Lihat ke Halaman Asli

Valentine Day, Pentingkah Ditolak?

Diperbarui: 15 Februari 2019   11:36

Kompasiana adalah platform blog. Konten ini menjadi tanggung jawab bloger dan tidak mewakili pandangan redaksi Kompas.

sumber gambar : kabarkampus.com


Valentine days, perlukah ditolak?

Akhir akhir ini, penolakan Valentine days begitu marak terjadi. Penolakan umum terjadi dilakukan oleh kalangan terpelajar, dari pelajar sekolah menengah sampai mahasiswa. Baru baru ini juga muncul penolakan dari kalangan ormas.  Menjadi pertanyaan adalah mengapa penolakan ini terjadi dalam beberapa tahun ini? Sebenarnya apa yang mereka tolak? Apakah bukan karena budaya nusantara? Atau yang paling "sadis" adalah perayaan yang mengakomodasi kemaksiatan.

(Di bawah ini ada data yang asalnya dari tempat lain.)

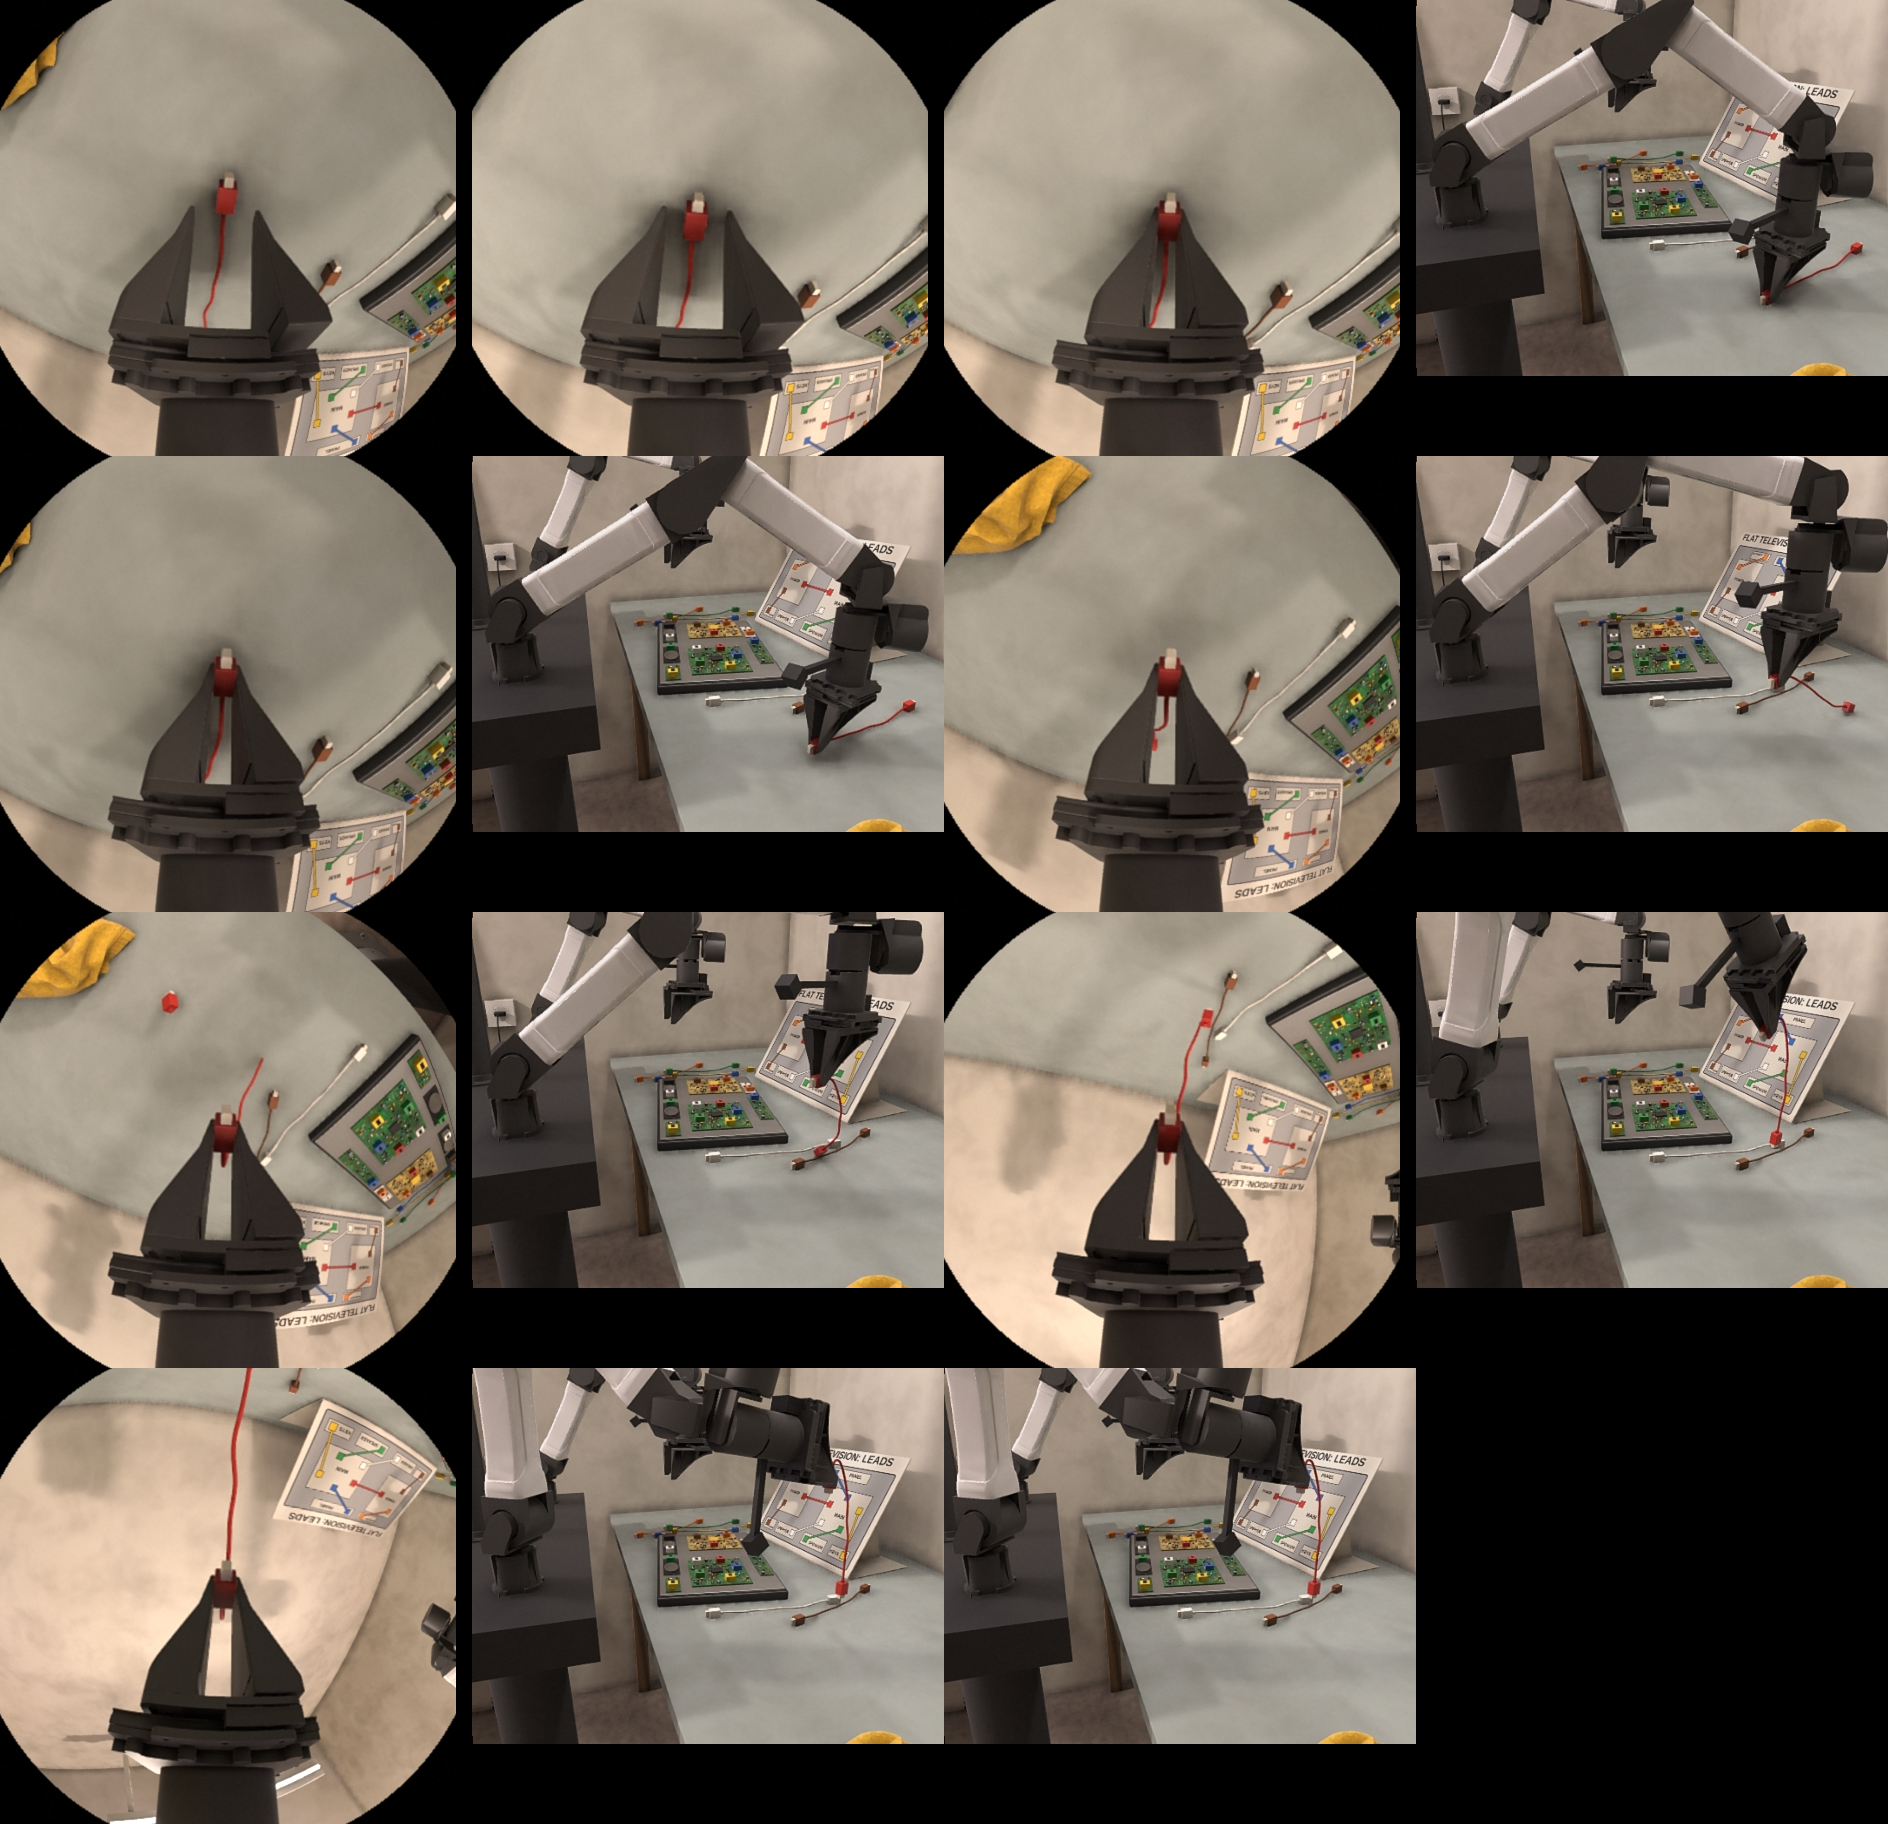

Sumber atau sejarah perayaan ini tak perlu saya jelaskan kembali, mengingat pembaca sudah pasti tahu dan bisa melacaknya di mbah google. Namun yang hendak saya jelaskan adalah sebegitu kuatirkan perayaan ini menakutkan? Sehingga perlu di tolak dengan cara berdemo? Baik, pertama saya mau membatasi sudut pandang hanya pada dua hal yaitu kemaksiatan dan pemahaman /pola pikir.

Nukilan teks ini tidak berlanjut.